Hmm. Are these asexuals in general, or immortal asexuals? And does
asexual meaning cloning oneself or designing your offspring?
I find these papers very gratifying, since this result well matches my
most common view of the future. SF representation... at least partial
matches are Culture Minds, the ship in Cherryh's _Voyager in Night_,
Niven's Outsiders, the aliens of 2001, Babylon-5's First Ones, possibly
DS9's changelings. Patience and risk-aversion seem to be expected as
consequences of immortality; asexuality comes because the writers shy
away from attributing sexuality to such beings, and no one ever writes
in terms of Bayesianism but low-emotion rationality seems to be the
usual guess. Curious survivalists.
Hmm. I wonder if I've gotten to the point where I think less of any
extended-term SF which doesn't have such beings.

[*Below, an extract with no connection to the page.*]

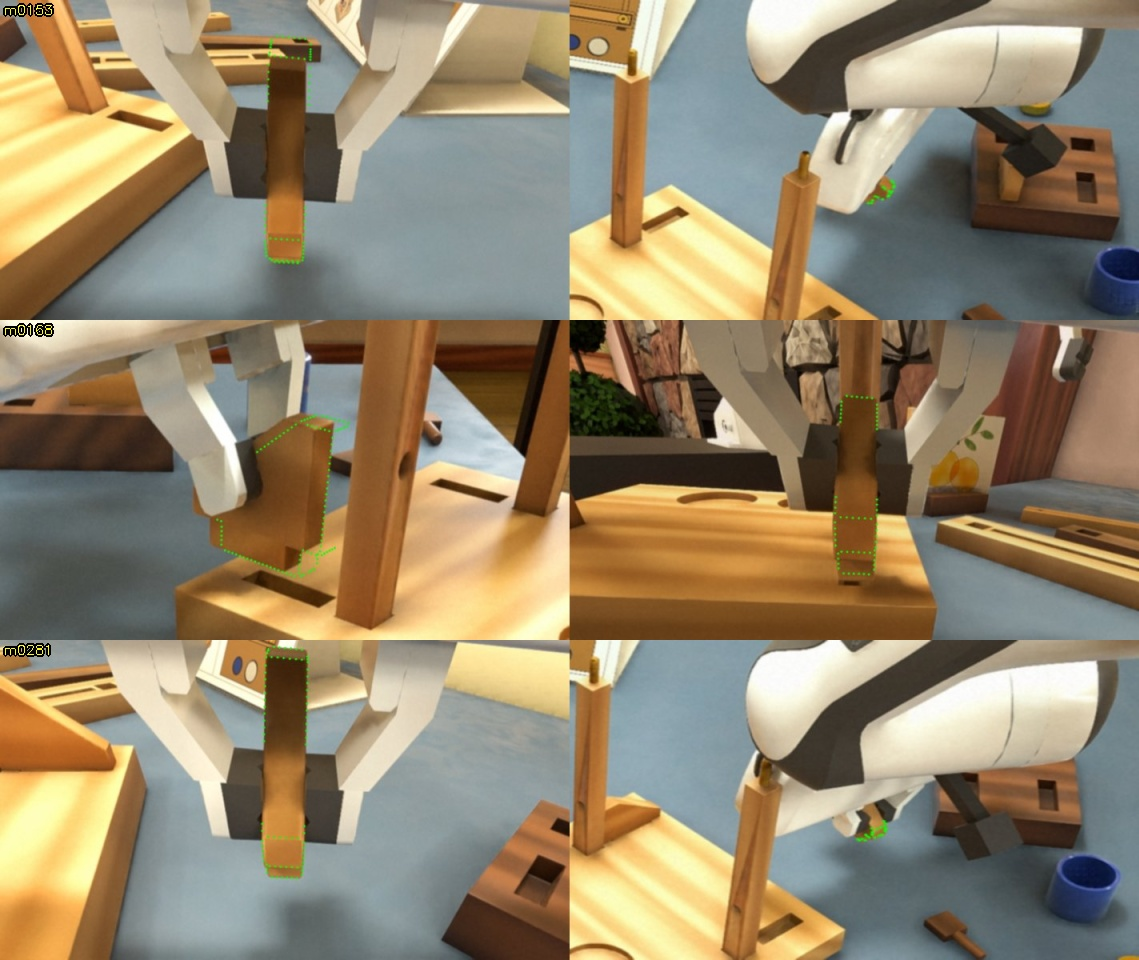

I haven't been sure of the implications of "risk-averse": trying to wipe
out all possible threats (Pak protector), hiding (Spathi), or preferring
safe social conglomerations?
I doubt humans will go extinct though. Non-dominant yes. Not extinct,
not in a large and diverse universe.
Merry part,
-xx- Damien R. Sullivan X-) <*> http://www.ugcs.caltech.edu/~phoenix
To Aphrodite sworn was I,
But how could I a god deny?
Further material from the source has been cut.